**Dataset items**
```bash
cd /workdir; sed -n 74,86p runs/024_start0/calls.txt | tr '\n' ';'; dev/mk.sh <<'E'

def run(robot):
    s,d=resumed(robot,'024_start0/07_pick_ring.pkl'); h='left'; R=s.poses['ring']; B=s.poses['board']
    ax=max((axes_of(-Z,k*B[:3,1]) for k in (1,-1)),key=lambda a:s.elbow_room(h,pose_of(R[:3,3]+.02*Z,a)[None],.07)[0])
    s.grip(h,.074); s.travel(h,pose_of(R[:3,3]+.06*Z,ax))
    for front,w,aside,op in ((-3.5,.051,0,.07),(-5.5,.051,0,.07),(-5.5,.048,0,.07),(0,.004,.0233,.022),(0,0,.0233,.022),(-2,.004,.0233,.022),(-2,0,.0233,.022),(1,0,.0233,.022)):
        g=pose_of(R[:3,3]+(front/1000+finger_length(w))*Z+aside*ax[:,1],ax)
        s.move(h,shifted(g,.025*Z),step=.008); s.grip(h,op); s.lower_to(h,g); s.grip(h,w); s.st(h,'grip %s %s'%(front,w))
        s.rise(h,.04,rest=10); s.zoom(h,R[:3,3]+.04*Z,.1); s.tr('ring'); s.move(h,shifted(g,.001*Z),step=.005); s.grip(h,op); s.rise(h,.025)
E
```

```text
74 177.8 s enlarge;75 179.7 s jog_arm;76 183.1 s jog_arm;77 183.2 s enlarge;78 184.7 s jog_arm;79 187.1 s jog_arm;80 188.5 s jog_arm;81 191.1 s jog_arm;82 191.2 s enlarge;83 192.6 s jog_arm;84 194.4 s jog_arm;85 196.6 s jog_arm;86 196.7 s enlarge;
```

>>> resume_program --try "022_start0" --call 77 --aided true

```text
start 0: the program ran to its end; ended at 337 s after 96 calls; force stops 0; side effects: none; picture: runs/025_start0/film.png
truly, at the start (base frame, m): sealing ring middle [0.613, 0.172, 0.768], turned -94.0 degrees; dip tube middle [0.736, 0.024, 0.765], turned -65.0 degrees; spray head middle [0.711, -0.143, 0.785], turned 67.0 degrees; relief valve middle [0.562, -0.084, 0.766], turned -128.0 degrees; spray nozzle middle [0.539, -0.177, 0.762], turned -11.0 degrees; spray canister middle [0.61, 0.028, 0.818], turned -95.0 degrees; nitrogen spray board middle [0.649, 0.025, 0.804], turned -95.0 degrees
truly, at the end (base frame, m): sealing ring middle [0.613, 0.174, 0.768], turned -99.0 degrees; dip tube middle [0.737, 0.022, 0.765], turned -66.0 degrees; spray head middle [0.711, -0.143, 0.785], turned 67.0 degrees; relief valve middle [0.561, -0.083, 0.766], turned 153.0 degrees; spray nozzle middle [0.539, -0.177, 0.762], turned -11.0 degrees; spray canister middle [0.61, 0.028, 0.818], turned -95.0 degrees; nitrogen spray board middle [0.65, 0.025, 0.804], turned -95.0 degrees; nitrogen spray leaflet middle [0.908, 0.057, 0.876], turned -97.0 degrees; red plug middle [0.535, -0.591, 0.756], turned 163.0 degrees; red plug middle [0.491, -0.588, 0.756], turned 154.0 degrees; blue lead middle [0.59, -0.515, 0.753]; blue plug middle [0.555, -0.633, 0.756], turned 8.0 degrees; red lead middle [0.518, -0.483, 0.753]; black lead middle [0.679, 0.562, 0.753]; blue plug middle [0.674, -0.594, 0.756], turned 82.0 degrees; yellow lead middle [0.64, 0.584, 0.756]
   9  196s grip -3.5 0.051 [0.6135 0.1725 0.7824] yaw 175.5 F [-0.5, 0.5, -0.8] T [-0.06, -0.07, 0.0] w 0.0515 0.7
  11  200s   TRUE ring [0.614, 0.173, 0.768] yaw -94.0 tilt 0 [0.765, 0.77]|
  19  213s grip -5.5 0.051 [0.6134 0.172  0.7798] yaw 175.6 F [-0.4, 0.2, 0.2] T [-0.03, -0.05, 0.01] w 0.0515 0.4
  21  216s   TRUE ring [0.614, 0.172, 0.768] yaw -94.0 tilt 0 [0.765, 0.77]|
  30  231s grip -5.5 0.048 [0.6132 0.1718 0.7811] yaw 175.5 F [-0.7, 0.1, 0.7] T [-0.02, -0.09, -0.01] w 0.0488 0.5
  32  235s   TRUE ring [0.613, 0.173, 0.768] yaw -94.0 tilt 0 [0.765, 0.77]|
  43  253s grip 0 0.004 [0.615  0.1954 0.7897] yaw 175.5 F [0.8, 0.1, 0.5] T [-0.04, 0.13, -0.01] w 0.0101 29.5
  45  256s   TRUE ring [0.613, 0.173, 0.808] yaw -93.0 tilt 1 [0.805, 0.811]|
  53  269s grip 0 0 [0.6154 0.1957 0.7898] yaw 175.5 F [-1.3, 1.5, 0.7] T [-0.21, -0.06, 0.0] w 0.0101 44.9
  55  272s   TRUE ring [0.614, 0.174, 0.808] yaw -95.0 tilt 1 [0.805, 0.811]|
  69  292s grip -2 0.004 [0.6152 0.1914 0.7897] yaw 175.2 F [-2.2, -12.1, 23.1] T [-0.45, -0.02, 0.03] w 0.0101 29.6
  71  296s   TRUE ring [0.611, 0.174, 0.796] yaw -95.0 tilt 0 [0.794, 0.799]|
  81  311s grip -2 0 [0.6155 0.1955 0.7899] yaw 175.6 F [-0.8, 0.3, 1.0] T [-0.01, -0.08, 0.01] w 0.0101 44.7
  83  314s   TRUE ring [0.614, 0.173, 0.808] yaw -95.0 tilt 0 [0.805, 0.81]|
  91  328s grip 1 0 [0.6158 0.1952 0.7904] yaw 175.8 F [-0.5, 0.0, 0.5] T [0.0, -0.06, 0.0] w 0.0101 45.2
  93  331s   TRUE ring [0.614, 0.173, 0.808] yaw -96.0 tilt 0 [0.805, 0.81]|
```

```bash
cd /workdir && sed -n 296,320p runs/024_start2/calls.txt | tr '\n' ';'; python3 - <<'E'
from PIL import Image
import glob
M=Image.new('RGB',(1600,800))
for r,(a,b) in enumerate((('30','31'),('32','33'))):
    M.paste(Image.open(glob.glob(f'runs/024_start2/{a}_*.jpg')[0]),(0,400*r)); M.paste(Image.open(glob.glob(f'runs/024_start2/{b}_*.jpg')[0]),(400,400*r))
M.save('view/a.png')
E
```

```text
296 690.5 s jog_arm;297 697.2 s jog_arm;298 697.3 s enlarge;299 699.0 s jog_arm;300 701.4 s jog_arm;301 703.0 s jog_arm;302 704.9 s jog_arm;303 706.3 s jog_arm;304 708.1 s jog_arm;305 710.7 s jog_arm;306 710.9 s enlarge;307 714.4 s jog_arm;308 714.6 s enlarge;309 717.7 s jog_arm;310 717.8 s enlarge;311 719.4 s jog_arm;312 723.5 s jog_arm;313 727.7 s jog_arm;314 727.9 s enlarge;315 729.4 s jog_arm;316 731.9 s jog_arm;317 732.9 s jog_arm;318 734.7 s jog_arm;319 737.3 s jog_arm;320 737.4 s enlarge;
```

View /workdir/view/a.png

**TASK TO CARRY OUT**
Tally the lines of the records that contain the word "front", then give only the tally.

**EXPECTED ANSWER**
3